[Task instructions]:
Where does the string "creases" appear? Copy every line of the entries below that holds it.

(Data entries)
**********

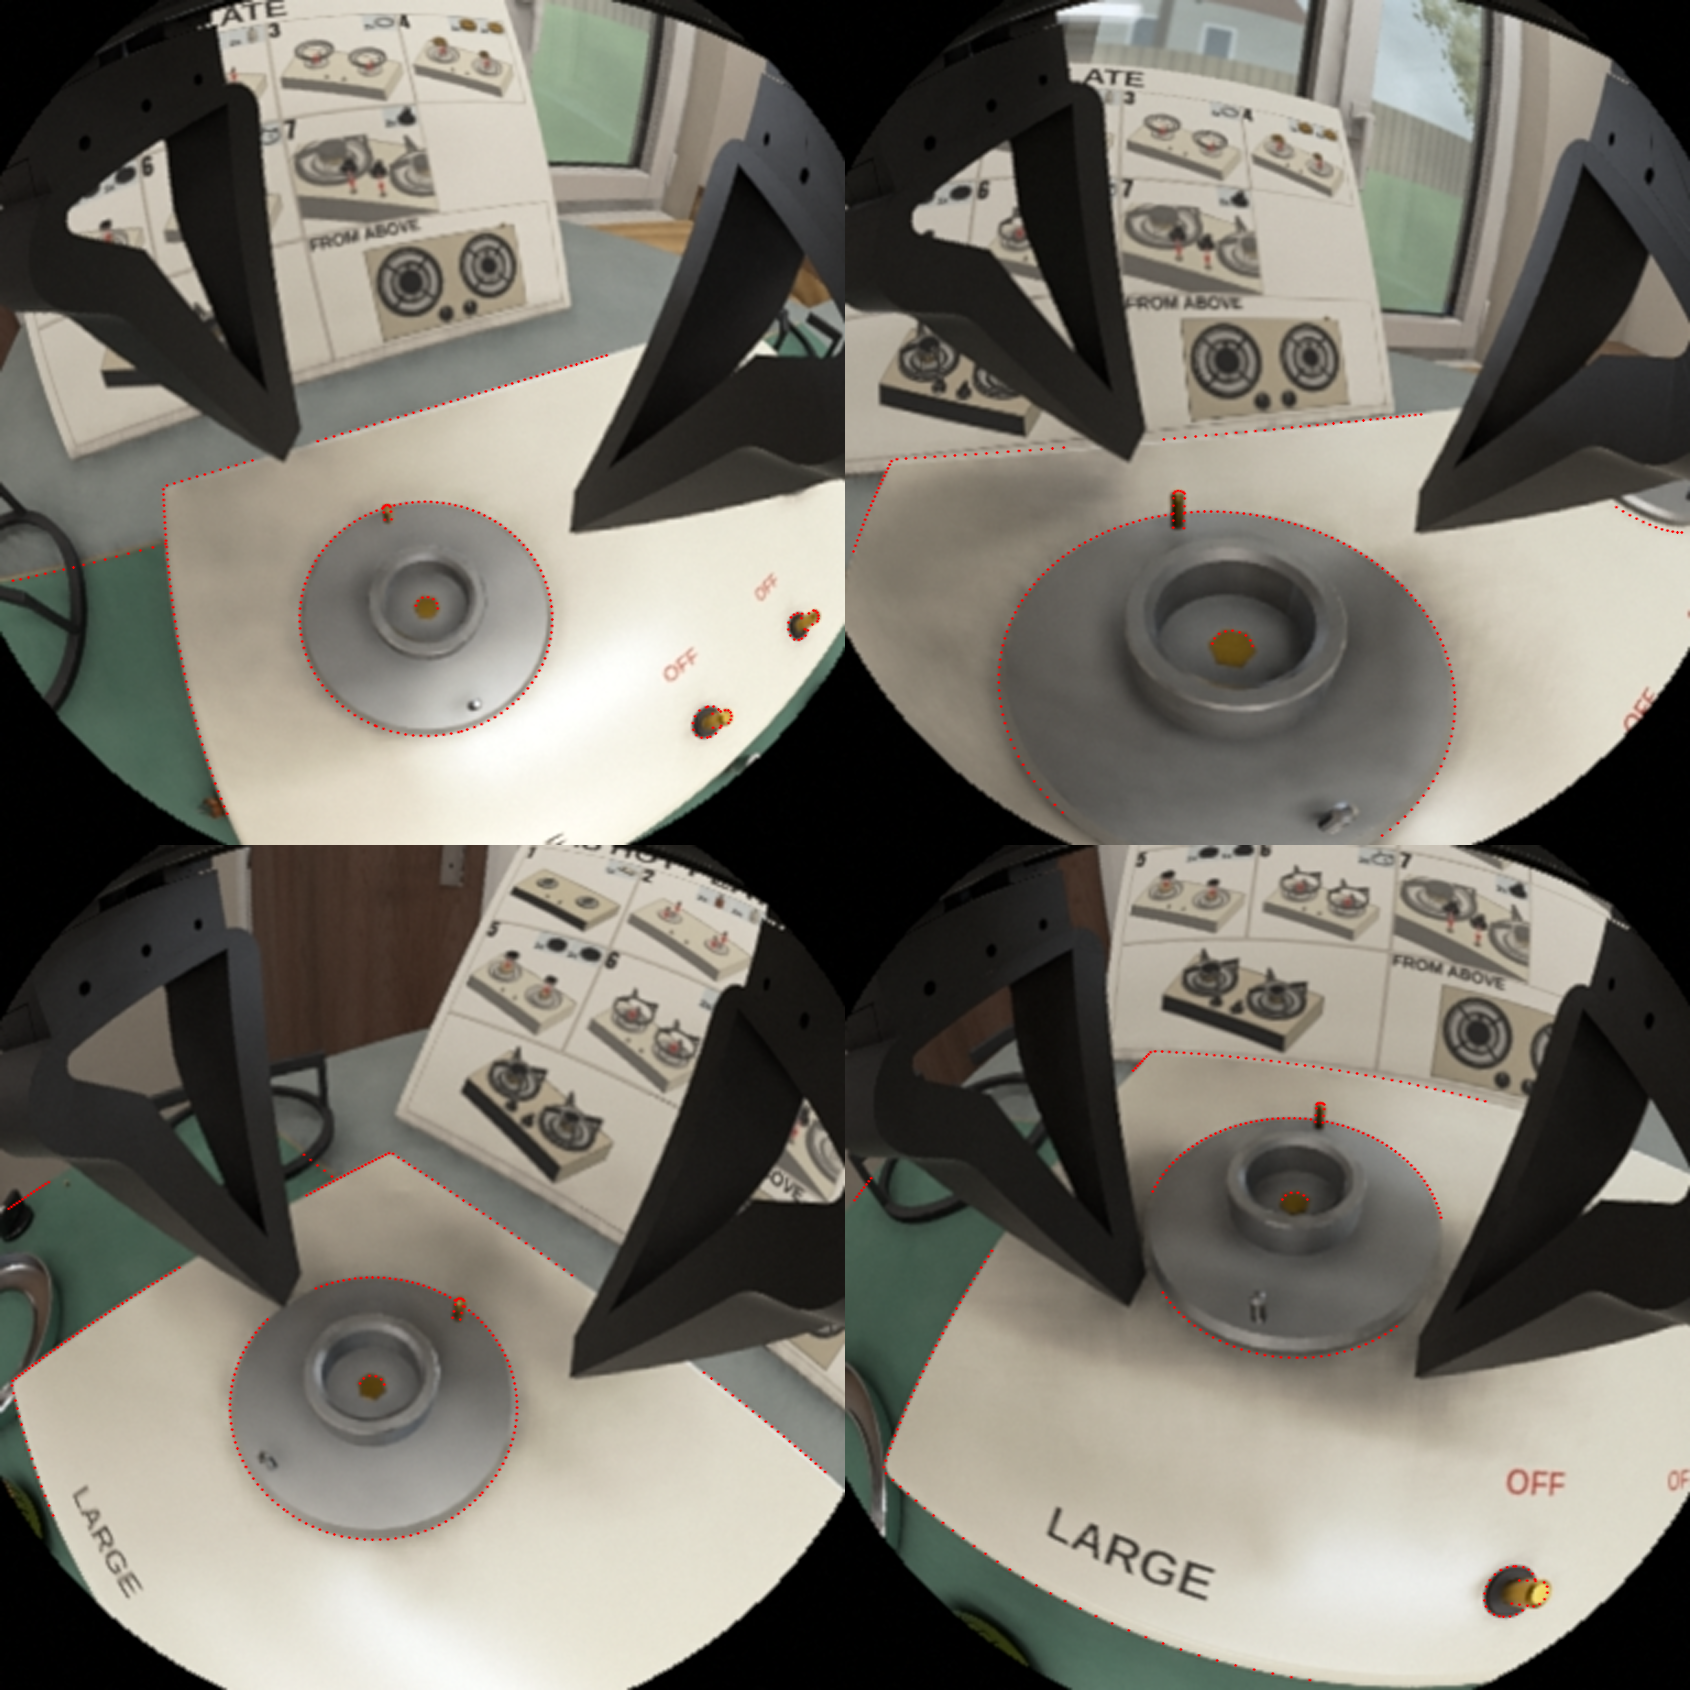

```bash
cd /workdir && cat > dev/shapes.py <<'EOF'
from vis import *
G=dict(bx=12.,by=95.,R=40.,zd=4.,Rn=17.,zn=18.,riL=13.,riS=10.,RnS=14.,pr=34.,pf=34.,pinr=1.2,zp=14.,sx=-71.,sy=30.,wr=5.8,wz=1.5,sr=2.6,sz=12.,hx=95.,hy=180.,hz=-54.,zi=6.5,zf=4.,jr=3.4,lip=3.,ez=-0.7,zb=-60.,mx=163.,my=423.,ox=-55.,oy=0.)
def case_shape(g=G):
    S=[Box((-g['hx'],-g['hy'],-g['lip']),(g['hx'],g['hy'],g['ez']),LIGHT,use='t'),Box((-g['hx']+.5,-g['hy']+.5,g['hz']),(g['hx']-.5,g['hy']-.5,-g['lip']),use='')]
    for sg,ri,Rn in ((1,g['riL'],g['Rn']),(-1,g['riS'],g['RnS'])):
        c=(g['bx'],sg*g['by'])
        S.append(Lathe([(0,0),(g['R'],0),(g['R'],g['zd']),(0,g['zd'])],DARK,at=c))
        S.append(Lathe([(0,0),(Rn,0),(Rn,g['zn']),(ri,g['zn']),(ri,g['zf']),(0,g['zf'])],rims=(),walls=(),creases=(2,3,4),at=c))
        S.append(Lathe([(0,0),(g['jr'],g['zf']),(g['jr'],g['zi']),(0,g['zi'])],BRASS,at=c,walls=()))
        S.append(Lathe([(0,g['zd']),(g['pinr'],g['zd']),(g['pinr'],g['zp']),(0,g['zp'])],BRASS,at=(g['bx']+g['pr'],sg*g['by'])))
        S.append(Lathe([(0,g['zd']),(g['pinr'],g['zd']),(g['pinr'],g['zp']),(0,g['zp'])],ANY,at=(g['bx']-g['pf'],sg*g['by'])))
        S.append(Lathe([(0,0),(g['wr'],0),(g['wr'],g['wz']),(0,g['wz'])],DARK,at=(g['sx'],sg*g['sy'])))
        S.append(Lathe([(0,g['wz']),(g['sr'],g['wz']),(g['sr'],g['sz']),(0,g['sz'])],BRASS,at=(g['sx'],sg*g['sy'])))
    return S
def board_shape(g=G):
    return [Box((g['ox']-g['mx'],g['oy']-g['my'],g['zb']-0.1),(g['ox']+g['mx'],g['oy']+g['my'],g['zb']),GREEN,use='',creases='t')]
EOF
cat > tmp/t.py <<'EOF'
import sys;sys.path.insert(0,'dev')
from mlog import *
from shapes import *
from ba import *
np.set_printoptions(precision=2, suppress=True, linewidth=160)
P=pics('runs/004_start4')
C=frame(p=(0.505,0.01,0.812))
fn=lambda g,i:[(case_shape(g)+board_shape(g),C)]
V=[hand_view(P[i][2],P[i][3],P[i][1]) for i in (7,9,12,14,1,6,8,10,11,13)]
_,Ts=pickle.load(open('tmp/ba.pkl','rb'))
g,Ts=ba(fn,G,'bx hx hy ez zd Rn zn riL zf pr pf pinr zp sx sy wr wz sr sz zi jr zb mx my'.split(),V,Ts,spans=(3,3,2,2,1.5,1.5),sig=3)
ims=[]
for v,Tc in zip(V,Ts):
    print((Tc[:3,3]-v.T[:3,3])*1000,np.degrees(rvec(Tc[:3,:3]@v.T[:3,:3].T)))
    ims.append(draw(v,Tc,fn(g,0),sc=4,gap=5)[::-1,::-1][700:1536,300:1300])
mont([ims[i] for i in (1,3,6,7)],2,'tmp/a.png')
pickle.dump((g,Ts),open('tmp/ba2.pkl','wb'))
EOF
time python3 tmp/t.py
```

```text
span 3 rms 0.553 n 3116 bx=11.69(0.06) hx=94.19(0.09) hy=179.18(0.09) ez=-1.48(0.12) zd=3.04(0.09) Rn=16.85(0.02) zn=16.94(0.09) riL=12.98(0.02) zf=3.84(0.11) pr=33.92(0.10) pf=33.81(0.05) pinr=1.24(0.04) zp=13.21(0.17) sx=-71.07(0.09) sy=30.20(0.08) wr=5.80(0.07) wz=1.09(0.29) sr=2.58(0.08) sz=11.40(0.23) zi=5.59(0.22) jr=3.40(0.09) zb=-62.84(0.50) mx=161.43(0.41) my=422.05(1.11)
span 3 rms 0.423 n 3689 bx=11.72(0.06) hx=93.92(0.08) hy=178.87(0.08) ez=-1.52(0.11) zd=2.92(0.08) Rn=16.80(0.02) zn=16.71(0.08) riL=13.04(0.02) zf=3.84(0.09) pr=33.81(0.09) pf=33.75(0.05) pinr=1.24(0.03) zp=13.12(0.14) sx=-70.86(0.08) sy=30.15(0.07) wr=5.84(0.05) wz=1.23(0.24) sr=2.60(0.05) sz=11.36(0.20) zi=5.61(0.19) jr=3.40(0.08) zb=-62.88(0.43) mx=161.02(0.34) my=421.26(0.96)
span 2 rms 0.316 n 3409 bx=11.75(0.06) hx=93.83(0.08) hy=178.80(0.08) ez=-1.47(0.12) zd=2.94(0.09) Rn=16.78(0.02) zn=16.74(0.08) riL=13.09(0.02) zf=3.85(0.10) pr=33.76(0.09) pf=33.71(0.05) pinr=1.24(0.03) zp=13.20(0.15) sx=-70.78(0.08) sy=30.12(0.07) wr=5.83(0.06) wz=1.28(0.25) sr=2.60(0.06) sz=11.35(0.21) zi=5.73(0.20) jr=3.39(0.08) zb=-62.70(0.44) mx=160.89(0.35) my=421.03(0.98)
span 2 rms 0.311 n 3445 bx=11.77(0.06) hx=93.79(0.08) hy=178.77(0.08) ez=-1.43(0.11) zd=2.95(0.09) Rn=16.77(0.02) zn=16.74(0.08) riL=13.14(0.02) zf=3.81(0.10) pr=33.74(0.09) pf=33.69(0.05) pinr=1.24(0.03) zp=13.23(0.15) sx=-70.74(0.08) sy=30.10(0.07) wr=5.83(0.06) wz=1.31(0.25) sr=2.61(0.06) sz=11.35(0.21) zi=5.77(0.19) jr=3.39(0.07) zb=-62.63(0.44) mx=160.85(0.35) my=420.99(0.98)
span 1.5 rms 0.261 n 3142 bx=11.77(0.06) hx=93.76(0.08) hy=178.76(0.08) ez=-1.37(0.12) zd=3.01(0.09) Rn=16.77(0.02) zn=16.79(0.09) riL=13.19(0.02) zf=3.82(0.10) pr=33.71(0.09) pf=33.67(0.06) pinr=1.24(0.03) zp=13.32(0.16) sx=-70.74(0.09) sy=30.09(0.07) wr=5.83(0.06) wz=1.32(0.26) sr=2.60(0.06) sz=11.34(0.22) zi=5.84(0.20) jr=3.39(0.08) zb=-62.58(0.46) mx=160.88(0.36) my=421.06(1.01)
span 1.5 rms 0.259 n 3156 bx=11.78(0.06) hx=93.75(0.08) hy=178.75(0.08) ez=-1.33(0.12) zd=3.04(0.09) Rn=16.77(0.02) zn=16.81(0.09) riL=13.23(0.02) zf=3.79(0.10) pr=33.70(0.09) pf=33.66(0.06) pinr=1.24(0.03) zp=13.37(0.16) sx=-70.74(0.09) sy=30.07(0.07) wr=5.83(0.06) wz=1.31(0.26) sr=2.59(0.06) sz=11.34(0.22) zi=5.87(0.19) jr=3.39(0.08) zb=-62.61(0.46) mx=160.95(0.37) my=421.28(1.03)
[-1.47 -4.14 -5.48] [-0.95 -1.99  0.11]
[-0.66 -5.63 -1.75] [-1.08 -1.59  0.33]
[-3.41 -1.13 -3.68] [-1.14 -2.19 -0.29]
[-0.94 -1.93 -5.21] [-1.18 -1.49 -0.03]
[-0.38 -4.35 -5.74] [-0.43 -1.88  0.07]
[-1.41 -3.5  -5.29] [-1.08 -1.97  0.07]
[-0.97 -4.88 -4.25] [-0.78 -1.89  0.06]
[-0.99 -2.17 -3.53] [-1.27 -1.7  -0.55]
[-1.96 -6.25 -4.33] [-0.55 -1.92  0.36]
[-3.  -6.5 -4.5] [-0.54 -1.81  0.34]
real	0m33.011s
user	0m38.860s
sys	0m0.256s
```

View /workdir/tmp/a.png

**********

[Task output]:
        S.append(Lathe([(0,0),(Rn,0),(Rn,g['zn']),(ri,g['zn']),(ri,g['zf']),(0,g['zf'])],rims=(),walls=(),creases=(2,3,4),at=c))
    return [Box((g['ox']-g['mx'],g['oy']-g['my'],g['zb']-0.1),(g['ox']+g['mx'],g['oy']+g['my'],g['zb']),GREEN,use='',creases='t')]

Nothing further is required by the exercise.